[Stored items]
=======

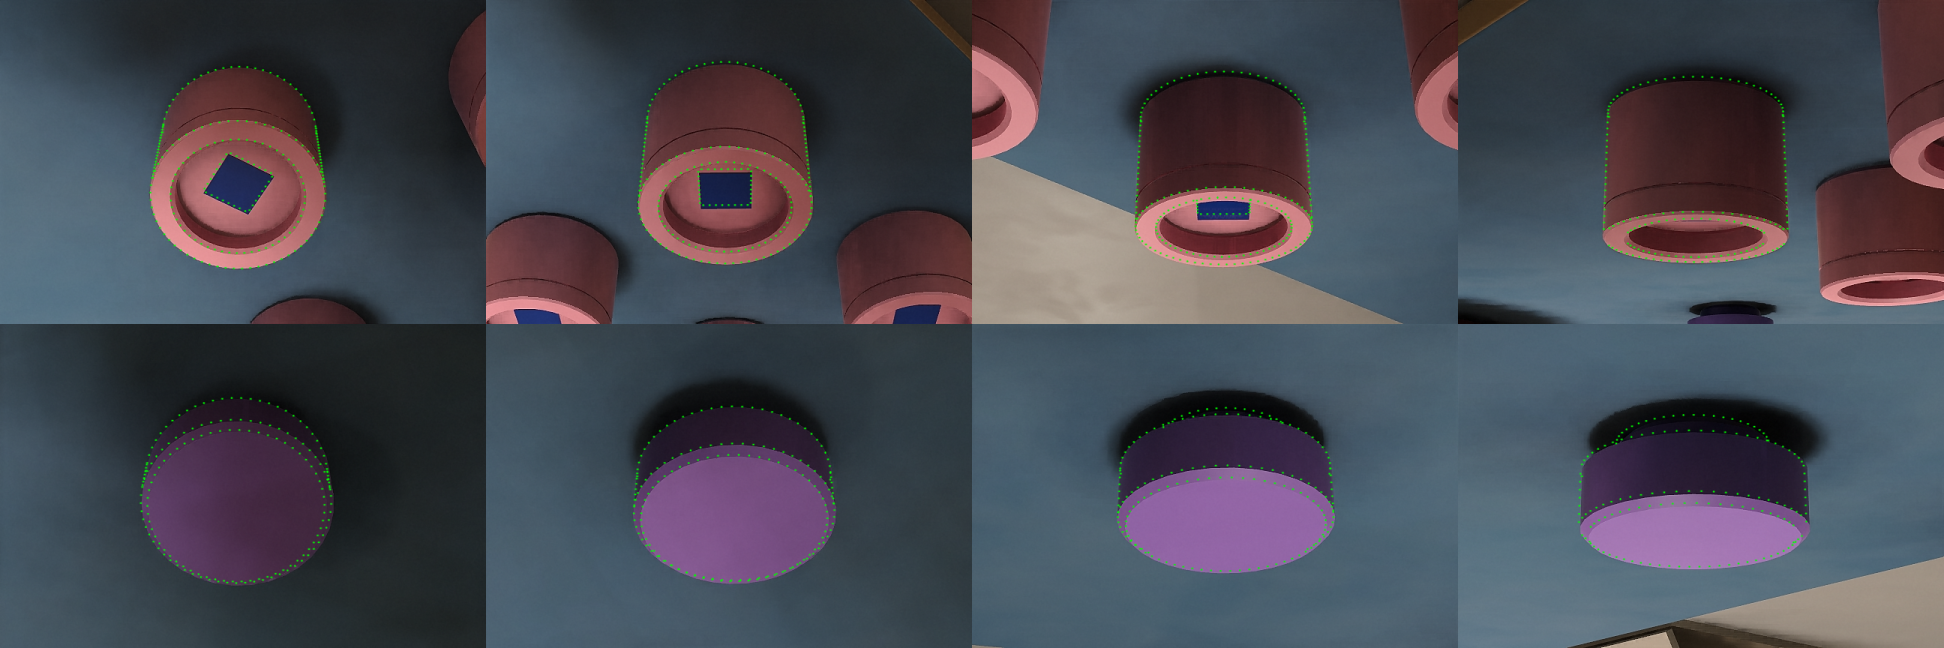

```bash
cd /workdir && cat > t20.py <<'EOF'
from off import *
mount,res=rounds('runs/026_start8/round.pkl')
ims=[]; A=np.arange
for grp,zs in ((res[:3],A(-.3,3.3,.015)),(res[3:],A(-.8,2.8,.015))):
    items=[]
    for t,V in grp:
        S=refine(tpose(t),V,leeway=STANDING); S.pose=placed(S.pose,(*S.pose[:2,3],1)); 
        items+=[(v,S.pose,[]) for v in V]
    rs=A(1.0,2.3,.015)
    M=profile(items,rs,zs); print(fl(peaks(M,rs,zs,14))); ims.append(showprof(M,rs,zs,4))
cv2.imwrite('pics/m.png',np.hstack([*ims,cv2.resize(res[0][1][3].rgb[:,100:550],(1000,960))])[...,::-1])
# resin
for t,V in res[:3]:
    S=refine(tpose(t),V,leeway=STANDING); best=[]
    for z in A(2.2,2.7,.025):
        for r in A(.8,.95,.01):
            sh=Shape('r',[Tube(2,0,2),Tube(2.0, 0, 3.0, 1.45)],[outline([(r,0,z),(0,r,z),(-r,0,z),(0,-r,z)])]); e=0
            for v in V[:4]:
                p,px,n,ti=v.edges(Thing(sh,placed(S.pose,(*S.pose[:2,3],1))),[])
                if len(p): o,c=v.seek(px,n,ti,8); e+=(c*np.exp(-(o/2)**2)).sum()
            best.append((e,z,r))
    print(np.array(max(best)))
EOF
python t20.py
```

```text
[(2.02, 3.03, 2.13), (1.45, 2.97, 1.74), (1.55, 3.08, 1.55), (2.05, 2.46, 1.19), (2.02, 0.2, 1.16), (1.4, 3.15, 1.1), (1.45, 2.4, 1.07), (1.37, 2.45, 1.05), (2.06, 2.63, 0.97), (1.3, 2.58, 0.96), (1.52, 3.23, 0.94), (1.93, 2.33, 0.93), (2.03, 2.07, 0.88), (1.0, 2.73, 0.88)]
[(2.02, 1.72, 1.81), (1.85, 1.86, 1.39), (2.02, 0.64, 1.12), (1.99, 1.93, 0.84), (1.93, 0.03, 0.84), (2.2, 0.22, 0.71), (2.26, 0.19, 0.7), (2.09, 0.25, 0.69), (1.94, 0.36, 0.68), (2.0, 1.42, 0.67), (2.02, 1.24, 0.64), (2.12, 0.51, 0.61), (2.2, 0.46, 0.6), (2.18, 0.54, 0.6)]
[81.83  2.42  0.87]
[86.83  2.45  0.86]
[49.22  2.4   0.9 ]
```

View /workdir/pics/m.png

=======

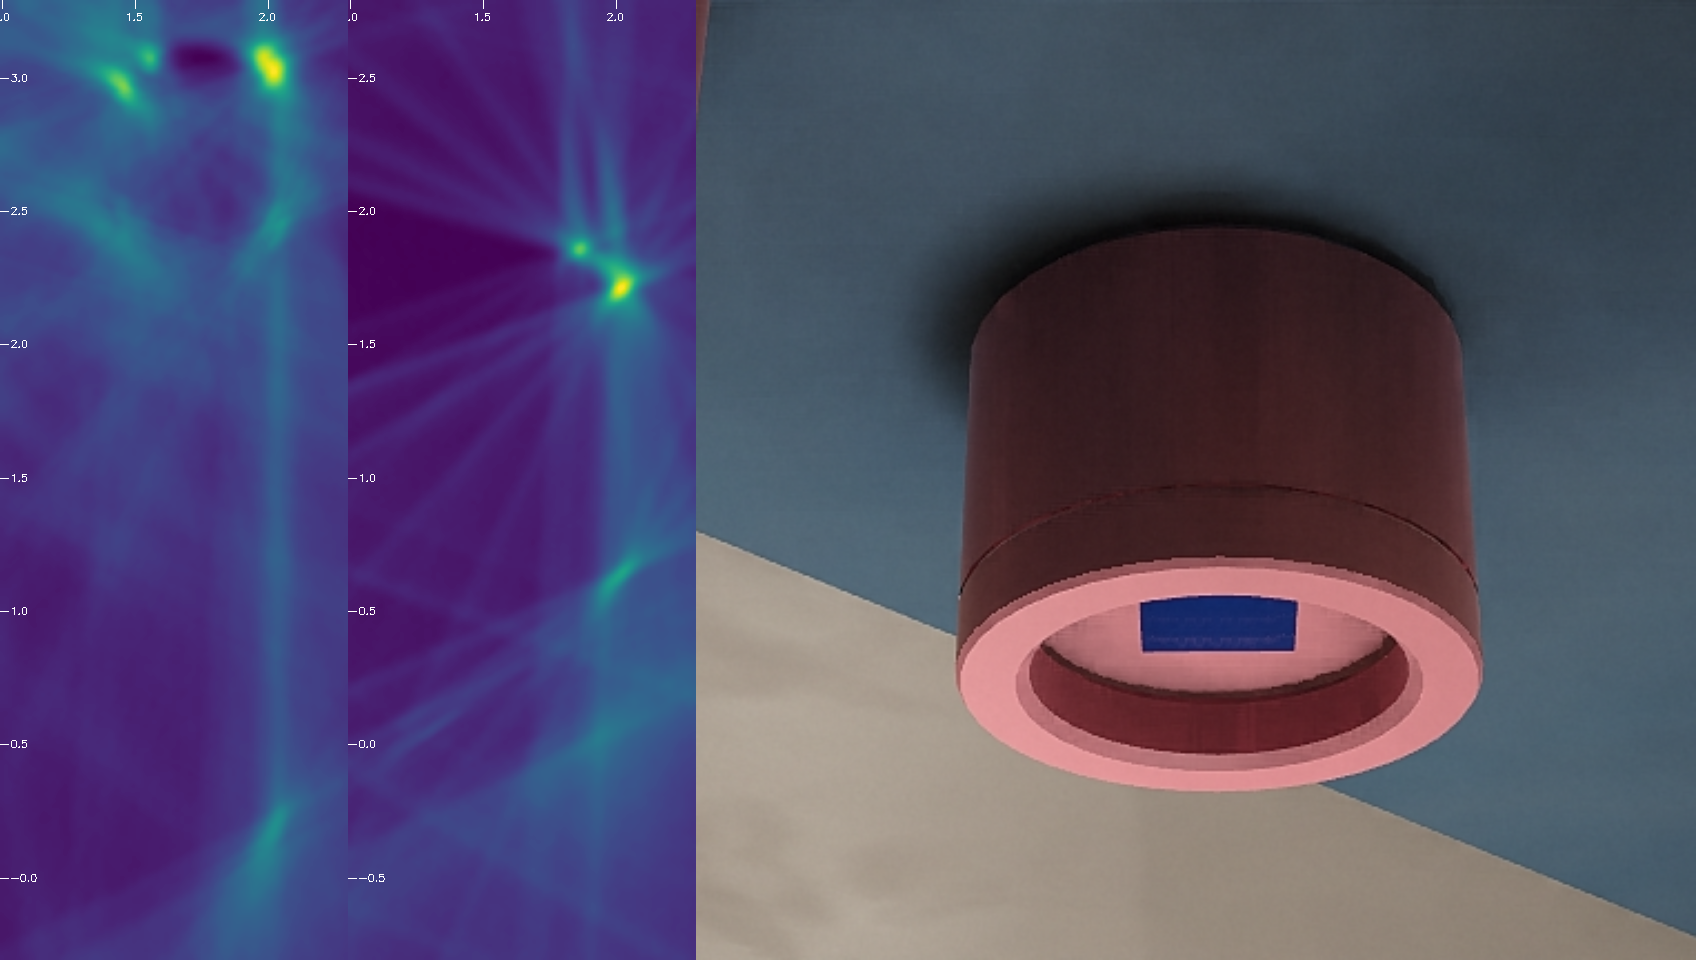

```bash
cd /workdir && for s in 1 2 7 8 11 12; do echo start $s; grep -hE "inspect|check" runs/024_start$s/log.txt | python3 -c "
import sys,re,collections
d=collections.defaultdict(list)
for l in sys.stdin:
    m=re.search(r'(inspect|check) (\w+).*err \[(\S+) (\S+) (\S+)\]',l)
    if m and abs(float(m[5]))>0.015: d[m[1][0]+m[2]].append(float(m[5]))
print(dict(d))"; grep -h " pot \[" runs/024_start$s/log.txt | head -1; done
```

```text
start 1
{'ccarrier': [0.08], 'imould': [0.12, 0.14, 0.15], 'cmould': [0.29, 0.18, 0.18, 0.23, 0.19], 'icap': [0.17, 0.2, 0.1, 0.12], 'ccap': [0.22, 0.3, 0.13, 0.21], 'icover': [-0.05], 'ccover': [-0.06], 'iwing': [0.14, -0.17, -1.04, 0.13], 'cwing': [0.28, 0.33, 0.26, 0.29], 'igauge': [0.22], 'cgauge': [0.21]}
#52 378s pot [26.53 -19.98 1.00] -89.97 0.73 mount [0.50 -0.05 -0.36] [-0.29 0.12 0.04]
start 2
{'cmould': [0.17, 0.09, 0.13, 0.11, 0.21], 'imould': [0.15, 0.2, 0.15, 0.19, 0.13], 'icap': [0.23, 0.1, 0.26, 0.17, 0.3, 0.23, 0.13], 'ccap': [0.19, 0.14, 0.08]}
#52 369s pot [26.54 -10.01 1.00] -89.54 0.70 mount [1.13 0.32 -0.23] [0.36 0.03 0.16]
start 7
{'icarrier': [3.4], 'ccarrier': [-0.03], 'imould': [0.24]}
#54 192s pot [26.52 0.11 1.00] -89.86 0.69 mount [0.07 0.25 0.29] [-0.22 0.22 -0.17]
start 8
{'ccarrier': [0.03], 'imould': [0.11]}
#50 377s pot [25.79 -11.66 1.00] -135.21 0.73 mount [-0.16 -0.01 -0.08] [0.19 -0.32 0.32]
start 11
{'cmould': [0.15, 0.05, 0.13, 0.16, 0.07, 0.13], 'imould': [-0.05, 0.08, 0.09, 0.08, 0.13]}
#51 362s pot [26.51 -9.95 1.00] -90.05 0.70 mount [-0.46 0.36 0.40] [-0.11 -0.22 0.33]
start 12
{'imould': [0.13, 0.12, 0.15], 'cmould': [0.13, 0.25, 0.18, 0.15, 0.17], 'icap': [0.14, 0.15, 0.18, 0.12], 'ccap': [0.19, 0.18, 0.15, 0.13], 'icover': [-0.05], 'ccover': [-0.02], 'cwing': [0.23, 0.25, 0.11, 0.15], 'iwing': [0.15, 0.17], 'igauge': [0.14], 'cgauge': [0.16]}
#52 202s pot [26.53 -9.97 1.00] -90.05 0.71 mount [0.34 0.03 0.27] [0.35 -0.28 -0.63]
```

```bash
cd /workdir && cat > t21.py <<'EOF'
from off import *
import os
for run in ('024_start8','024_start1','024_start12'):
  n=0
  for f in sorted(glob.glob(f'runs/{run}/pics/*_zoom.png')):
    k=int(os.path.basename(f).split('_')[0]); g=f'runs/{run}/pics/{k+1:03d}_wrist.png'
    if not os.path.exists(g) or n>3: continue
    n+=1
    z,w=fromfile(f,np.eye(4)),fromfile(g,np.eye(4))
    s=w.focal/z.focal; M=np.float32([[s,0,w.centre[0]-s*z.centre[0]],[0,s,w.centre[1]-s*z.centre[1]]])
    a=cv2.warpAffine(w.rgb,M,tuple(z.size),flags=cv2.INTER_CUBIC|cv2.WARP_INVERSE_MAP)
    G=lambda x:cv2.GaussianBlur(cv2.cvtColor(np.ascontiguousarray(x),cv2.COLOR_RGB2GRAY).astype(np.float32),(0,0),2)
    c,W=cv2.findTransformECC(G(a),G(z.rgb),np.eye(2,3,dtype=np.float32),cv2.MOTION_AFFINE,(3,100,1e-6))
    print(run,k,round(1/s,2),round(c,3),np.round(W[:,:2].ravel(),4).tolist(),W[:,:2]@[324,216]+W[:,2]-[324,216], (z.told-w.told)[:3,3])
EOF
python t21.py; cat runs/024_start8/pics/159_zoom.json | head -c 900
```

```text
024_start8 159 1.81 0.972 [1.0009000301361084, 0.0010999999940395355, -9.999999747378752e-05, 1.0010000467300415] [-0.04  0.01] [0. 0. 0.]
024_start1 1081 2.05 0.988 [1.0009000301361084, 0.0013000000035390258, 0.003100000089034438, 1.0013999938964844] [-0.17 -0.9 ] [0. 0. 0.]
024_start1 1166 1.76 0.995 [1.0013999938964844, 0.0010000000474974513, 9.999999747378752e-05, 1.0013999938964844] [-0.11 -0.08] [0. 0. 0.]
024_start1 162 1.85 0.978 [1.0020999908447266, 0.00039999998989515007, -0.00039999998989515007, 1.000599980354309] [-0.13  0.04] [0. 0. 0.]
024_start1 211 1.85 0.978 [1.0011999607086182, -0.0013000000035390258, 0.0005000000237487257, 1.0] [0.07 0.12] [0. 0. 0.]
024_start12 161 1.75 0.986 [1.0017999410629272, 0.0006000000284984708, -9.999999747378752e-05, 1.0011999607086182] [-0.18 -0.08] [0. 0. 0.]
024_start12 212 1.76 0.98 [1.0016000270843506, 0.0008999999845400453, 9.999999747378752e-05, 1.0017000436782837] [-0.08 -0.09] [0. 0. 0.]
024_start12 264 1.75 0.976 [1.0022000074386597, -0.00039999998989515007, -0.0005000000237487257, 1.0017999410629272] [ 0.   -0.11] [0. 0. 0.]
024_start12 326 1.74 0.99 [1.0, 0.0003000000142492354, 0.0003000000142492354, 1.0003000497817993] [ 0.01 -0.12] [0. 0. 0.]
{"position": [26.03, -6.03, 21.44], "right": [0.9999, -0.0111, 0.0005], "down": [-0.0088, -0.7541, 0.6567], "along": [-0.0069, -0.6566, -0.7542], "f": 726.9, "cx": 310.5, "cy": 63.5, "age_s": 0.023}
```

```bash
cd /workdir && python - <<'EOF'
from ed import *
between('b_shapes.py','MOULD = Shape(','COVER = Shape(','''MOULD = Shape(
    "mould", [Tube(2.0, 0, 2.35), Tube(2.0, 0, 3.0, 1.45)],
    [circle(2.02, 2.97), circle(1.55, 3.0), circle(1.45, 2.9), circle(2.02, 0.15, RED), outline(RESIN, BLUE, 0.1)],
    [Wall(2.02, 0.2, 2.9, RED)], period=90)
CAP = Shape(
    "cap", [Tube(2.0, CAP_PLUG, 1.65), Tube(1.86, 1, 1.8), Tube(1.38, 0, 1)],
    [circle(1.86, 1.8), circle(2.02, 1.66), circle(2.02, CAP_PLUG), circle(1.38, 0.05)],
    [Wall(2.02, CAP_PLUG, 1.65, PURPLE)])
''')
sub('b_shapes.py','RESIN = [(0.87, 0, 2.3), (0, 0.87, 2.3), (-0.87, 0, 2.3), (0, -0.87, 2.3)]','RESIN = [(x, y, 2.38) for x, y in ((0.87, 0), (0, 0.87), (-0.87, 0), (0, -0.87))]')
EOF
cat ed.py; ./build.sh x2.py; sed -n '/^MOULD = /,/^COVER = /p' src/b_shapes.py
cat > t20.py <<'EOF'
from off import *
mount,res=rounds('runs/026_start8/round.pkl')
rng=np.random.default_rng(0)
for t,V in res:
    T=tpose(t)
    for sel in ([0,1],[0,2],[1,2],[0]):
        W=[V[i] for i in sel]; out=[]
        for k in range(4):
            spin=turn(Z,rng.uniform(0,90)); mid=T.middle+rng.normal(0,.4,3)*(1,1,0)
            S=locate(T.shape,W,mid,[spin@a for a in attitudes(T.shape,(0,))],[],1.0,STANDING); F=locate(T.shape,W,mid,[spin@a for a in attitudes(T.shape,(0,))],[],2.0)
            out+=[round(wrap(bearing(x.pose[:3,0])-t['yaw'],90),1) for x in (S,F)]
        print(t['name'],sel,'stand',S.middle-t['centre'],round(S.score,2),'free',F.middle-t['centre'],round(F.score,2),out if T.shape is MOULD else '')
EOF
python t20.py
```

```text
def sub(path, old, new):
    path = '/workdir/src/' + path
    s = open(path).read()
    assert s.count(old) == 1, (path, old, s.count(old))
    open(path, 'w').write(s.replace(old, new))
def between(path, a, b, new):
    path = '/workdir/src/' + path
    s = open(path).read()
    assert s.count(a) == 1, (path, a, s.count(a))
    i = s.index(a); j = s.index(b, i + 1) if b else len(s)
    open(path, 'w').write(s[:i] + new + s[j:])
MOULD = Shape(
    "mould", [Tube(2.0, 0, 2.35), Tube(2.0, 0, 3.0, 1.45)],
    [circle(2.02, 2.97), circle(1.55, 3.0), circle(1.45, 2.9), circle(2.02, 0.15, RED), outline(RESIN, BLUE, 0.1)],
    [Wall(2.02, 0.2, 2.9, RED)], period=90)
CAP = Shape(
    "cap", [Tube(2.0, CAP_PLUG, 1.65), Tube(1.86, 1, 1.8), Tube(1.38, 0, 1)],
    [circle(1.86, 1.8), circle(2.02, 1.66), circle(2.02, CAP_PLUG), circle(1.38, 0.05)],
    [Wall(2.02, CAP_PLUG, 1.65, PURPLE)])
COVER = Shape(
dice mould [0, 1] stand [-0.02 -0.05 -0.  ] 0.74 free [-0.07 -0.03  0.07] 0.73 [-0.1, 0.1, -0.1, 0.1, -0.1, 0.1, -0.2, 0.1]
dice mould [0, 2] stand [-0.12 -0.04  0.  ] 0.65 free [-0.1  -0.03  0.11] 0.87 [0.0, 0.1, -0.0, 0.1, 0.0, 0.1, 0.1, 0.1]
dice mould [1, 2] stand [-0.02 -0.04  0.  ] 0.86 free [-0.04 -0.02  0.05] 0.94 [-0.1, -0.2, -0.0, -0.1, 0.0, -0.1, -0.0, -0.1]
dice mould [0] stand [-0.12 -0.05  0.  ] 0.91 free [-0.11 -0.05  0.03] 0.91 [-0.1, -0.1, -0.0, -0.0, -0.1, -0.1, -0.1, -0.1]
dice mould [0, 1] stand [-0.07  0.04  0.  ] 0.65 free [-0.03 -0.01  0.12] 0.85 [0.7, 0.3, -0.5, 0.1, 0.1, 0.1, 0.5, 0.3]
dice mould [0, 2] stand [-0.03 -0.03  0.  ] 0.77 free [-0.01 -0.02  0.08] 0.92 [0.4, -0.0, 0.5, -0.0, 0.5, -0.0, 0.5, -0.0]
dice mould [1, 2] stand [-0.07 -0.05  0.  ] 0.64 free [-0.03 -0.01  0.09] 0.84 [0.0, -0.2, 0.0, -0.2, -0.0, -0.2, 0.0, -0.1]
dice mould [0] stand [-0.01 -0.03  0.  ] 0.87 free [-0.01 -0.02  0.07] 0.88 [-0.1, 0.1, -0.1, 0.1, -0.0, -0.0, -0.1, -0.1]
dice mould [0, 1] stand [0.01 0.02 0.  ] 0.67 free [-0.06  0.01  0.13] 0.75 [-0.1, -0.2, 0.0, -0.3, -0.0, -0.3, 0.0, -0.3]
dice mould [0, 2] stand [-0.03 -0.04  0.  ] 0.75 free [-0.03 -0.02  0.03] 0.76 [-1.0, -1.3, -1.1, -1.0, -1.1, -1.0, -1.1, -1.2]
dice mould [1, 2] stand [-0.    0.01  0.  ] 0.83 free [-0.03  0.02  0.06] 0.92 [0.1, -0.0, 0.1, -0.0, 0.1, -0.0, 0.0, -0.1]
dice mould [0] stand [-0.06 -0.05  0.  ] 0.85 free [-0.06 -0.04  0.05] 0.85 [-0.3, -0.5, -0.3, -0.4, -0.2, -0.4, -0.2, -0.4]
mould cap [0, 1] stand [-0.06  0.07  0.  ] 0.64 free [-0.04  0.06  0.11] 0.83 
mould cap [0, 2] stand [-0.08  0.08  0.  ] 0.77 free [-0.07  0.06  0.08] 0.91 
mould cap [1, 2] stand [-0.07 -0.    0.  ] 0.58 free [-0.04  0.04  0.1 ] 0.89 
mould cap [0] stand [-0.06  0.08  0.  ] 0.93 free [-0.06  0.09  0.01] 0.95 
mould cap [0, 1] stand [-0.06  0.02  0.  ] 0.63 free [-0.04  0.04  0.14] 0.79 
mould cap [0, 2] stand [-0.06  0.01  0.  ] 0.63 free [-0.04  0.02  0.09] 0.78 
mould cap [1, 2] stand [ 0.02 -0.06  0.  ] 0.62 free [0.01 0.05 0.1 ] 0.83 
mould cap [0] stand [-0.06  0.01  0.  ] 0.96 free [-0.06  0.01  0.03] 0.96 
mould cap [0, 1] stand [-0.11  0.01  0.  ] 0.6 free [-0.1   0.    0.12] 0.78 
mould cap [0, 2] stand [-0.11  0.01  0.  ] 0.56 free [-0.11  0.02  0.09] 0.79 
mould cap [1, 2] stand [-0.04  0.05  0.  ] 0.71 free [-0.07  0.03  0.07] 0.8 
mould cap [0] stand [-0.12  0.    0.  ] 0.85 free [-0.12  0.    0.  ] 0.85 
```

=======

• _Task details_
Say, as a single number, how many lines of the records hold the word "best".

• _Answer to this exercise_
3